Details on the Report from Markopolos
Harry Markopolos is best-known for accurately spotting the Bernie Madoff Ponzi scheme. In his report, Markopolos said General Electric is hiding serious financial problems that will cause it to go bankrupt.
Specifically, GE understated liabilities in its insurance business and misrepresented its financial dealings. Its accounting fraud is “bigger than Enron and WorldCom combined.”
If it sounds sensational and over the top, that’s because it is. The Markopolos report is short on any real evidence and full of inaccuracies. Analysts from Goldman Sachs, Citigroup, and William Blair have all criticized the report.
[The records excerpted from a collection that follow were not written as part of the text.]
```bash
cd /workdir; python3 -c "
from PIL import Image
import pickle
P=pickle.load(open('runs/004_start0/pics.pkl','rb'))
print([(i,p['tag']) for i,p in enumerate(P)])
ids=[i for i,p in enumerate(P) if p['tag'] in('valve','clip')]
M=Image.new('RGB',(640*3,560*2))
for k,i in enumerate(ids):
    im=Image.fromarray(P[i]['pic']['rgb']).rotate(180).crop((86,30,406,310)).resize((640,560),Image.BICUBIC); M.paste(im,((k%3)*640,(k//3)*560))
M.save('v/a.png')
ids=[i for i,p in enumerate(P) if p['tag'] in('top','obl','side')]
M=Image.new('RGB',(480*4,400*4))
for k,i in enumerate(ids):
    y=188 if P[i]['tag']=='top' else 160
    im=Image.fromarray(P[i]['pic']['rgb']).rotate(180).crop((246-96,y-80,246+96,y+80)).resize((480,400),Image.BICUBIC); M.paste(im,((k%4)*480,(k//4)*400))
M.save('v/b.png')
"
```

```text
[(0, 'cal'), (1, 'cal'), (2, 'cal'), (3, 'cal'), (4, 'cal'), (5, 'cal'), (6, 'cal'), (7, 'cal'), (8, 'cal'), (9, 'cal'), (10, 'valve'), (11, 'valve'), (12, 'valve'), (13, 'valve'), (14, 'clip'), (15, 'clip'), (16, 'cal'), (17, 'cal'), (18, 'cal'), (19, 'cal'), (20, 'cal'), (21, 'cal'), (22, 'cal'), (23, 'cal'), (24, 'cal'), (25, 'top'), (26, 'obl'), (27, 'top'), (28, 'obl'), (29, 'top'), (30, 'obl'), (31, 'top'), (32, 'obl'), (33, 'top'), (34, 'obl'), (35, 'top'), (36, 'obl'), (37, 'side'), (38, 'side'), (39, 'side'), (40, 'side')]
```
Plus, Markopolos is part of a hedge fund that stands to benefit financially from a declining GE stock price. This immediately hinders his credibility. But regardless of what happens with the report, it seems unlikely that General Electric stock is turning around anytime soon.
Reasons to Hold Off on General Electric Stock
In spite of the company’s restructuring efforts, General Electric stock is down nearly 30% from a year earlier. It’s also down 85% from its all-time high in 2001. One of the biggest problems GE needs to contend with is its heavy debt load.
The company is carrying more than $100 billion in debt and is running out of ways to reduce this figure. It already sold off its energy services, part of its healthcare business, and other assets. Not to mention, the company hasn’t earned any net income over the past couple years. Further, its free cash flow has been negative for a long time now.
A number of analysts have defended the company, and many point to their faith in CEO Larry Culp as the reason why. And it’s true that Culp has done a lot to turn General Electric around. But these problems are bigger than any one CEO.
The company may not be guilty of fraud. But right now, it isn’t worth investing in either. If a General Electric turnaround is ever going to happen, it’s going to take a long time. And the company’s shareholders will be negatively affected in the meantime.
As of this writing, Jamie Johnson did not hold a position in any of the aforementioned securities.